Здесь же следует сказать кое-что о времени. Как и с рассказом о детстве Дэвида Войнаровича, время в записях Дарджера часто размыто или неопределенно. Попадается много фраз вроде «Я не помню, сколько лет прожил с отцом» или «Кажется в лечебнице я пробыл 7 лет». Подобная временна́я неустойчивость — следствие слишком частых перемещений и слишком немногих объяснений, зачем они нужны, что в свою очередь связано с отсутствием близкого родителя, какой помогает организовывать воспоминания ребенка, излагая ему его историю, помогая ребенку определить хронологию, свое место в ней. Для Генри никто летопись не вел, никакого посредника не было, никакого порядка. Мир, в котором он жил, был пространством, где все происходит с тобой внезапно и без предупреждения, где вера в предсказуемость будущего жестоко подорвана.

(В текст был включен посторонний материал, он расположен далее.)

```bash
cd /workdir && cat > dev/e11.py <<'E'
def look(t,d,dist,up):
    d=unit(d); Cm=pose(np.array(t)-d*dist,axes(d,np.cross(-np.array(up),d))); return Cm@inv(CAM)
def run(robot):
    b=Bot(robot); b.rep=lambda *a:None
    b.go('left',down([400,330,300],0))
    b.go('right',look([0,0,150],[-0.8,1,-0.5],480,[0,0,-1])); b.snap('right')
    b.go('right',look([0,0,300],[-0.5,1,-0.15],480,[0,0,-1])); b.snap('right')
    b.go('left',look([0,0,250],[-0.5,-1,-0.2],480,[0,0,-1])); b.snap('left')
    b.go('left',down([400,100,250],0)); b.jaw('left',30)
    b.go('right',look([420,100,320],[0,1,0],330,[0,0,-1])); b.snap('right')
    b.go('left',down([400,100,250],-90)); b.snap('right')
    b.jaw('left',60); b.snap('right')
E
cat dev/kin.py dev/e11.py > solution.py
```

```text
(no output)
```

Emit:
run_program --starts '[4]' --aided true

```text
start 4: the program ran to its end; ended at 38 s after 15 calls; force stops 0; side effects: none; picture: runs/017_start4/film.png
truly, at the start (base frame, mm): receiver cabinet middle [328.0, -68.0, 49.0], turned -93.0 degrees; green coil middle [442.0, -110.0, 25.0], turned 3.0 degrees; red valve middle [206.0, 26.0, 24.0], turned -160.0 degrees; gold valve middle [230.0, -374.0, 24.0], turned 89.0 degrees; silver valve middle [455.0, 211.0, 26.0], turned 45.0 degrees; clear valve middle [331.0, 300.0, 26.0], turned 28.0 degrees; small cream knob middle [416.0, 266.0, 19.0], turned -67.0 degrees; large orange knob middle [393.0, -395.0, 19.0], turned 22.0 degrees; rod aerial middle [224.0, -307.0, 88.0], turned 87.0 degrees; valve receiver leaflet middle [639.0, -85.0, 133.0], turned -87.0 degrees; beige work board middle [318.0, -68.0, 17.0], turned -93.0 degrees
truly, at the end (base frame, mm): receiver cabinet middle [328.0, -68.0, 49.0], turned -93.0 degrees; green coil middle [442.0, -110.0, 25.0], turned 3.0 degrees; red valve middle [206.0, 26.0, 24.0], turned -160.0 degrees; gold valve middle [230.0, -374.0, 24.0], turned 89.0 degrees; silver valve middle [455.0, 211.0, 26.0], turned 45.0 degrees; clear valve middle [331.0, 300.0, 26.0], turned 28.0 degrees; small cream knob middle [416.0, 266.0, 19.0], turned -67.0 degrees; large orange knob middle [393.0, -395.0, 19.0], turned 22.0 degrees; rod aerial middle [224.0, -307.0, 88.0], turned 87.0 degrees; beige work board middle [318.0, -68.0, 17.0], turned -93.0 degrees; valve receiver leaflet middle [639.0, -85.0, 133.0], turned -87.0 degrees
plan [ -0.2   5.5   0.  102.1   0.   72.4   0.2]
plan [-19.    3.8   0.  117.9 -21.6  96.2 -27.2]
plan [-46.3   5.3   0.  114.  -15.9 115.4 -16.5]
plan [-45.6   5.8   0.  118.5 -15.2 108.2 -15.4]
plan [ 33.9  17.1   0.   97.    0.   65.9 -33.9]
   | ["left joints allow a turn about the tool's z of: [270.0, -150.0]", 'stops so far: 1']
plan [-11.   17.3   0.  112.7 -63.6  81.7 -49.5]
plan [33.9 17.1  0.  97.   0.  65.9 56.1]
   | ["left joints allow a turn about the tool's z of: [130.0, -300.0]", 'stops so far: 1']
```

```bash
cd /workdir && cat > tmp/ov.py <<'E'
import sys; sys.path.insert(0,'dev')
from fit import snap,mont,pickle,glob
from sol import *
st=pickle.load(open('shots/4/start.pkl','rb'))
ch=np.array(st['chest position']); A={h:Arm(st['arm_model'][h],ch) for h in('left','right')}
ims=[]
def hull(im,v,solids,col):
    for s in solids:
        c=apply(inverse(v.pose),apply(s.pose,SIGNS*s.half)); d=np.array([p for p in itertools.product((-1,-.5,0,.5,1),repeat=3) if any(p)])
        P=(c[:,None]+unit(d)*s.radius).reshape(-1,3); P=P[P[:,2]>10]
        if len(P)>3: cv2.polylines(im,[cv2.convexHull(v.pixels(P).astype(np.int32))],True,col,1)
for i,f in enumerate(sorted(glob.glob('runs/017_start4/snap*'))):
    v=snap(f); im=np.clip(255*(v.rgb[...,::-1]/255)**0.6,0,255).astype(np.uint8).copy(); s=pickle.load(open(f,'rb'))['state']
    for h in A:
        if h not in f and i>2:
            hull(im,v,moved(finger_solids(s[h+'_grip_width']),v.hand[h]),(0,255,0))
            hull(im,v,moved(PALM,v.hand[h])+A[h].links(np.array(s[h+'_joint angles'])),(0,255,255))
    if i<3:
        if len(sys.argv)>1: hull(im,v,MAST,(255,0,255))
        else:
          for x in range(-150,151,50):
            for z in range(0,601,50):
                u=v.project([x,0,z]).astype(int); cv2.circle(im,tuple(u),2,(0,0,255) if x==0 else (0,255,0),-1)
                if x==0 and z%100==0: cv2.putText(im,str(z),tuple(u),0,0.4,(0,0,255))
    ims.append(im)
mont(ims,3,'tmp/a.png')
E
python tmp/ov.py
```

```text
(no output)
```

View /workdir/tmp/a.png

Яркое подтверждение: когда Генри был «постарше, может, юнцом», его уведомили, что отец умер, и Генри оказался полностью во власти лечебницы, не осталось у него ни семьи, ни дома. «Я, однако, не рыдал и не плакал, — пишет он, и его „я“ [I] здесь как посох пастуха. — У меня была того рода глубокая скорбь, что плохо, как оно бывает я не мог чувствовать. Было б лучше, если б мог. В том положении я провел неделю за неделей и из-за этого был в состоянии уродства того свойства, что все меня избегали, так все боялись… Попервости моего горя я едва ли ел и ни единому кому не был другом». Утрата за утратой, а из-за них — отчуждение за отчуждением.